Beyrouth – Quand le peuple libanais a pris la rue, le 17 octobre 2019, la pandémie du Covid 19 n’était pas encore connue ni décelée.
Ce qui avait poussé les Libanais à manifester, c’était la crise économique et financière qui était arrivée à son paroxysme à la suite des politiques socio – économiques et monétaires que l’oligarchie financière libanaise avait pratiquées depuis l’arrivée de feu Rafic Hariri à la tête du gouvernement il y a trente ans ; politiques qui se sont envenimées au fil des années et des conférences « internationales » sur le Liban, surtout depuis l’avènement de Donald Trump et la dernière conférence tenue à Paris en 2018 sous le nom de « CÈDRE ».

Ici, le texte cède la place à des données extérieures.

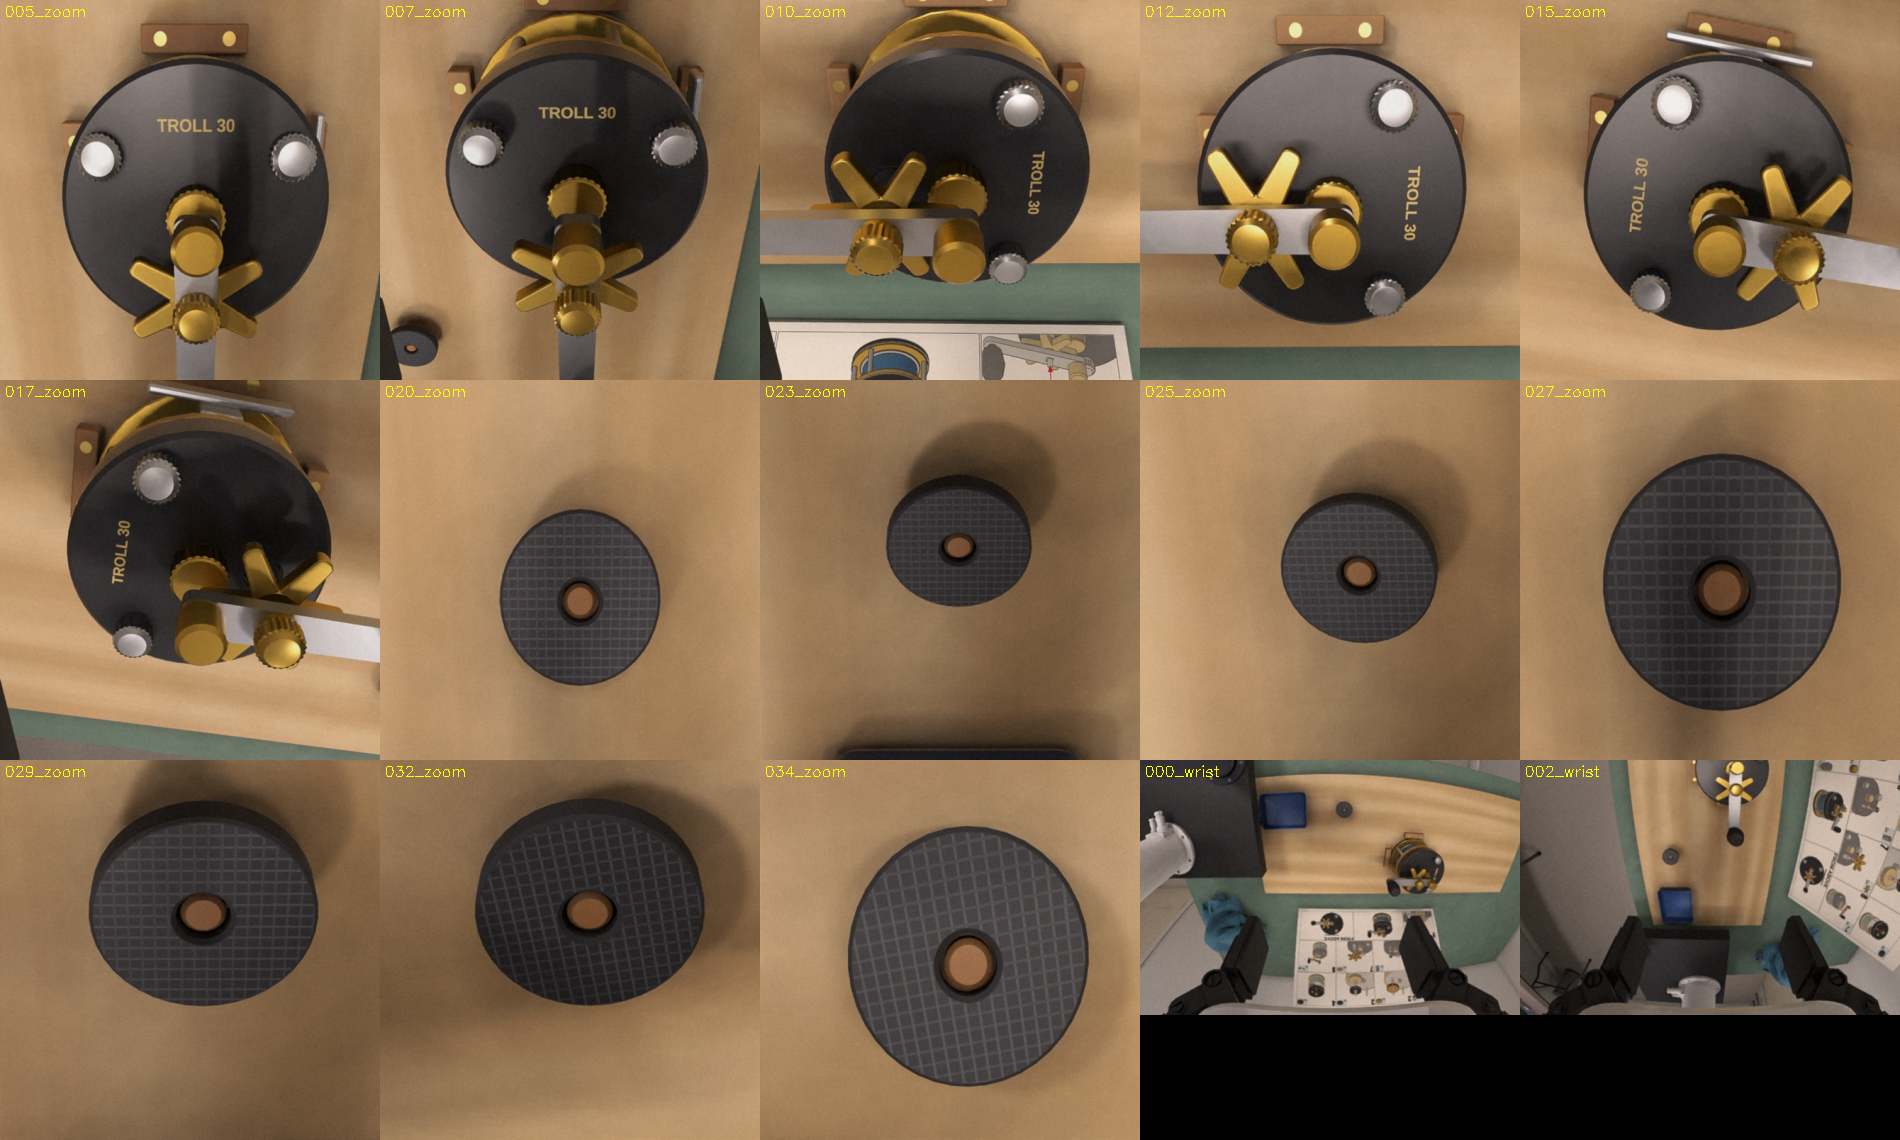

Cette crise s’est d’abord exprimée par une inflation galopante que le gouverneur de la Banque centrale avait essayé de camoufler en recourant à une « stabilisation » factice du prix de la livre libanaise face au dollar, faisant ainsi perdre au pays plusieurs milliards de dollars qui sont venus s’ajouter à une dette de plus en plus grande (plus de 200 pour cent du PIB) mais aussi à une corruption jamais vue dans la classe politique. En plus de tout cela, le problème du coût des déplacés syriens (un million et deux cent mille selon le recensement de l’ONU, mais en réalité plus d’un million et huit cent mille), les sanctions étasuniennes contre le Hezbollah, les menaces israéliennes, les crises de la région (dont le conflit entre l’Arabie saoudite et l’Iran) ainsi que la fermeture des frontières terrestres ont eu des répercussions néfastes sur tous les secteurs de l’économie (tourisme, exportation des produits agricoles, marasme dans certains secteurs industriels).
Voilà pourquoi nous avons assisté à la fermeture de beaucoup de petites et moyennes entreprises et, par suite, à l’augmentation du chômage et à une paupérisation plus étendue (on parlait de quelques 30 pour cent de la population sous le seuil de pauvreté), surtout dans la classe ouvrière et les travailleurs dans les campagnes (souvent remplacés par des Syriens moins bien payés et travaillant au noir).
Cette situation, déjà catastrophique dans la première moitié de 2019, a empiré avec la pandémie du Covid 19… Il est vrai que le Liban n’a pas subi une grande propagation du virus, mais les mesures de confinement prises par le gouvernement, ajoutées à la situation financière catastrophique et en particulier à la mainmise sur l’argent des petits épargnants, ont fait que la moitié de la population libanaise a chuté sous le seuil de pauvreté, que plus de onze mille PME ont fermé et que les licenciements ont augmenté dangereusement puisqu’ils ont atteint la moitié de la population active sans travail actuellement… l’industrie du tourisme, surtout, a subi de graves dégâts et la balance commerciale bat de l’aile. Les pertes s’élèvent à plus de 20 milliards de dollars que l’on ajoute à la dette et à la situation financière catastrophique.
Le gouvernement a trouvé la solution en faisant, d’abord, appel à la société Lazare qui a préconisé de baisser les salaires à partir d’une dévaluation tacite de la livre libanaise, ce qui a augmenté les taux de l’inflation, réduisant de 75 pour cent la valeur des salaires puisque le dollar plafonne aujourd’hui à 4000 livres libanaises et plus (contre 1515 L.L.). Quant aux pourparlers nouveaux avec le Fonds Monétaire International ils comprennent aussi des mesures anti-populaires, dont la diminution des salaires et des retraites, la vente (ou ce qu’on appelle la privatisation) des entreprises productives et la création de nouvelles taxes… sans oublier l’augmentation de la TVA et le nivellement par le bas des prestations médicales et sociales.
Ainsi, toutes les solutions préconisées vont dans le sens des intérêts de la classe dominante. D’où la nécessité pour les syndicats et les organisations civiles de revoir leur programme de lutte et de mettre au point des revendications à court et moyen termes pouvant arrêter ou, du moins, diminuer le glissement vers la banqueroute et les désastres qui peuvent s’en suivre, dont la famine qui se profile déjà.
Ceci demande aussi l’unité des forces vives, dont en premier lieu le PCL et les organisations politiques de la gauche libanaise.
Agissons avant qu’il ne soit trop tard. Sauvons notre pays.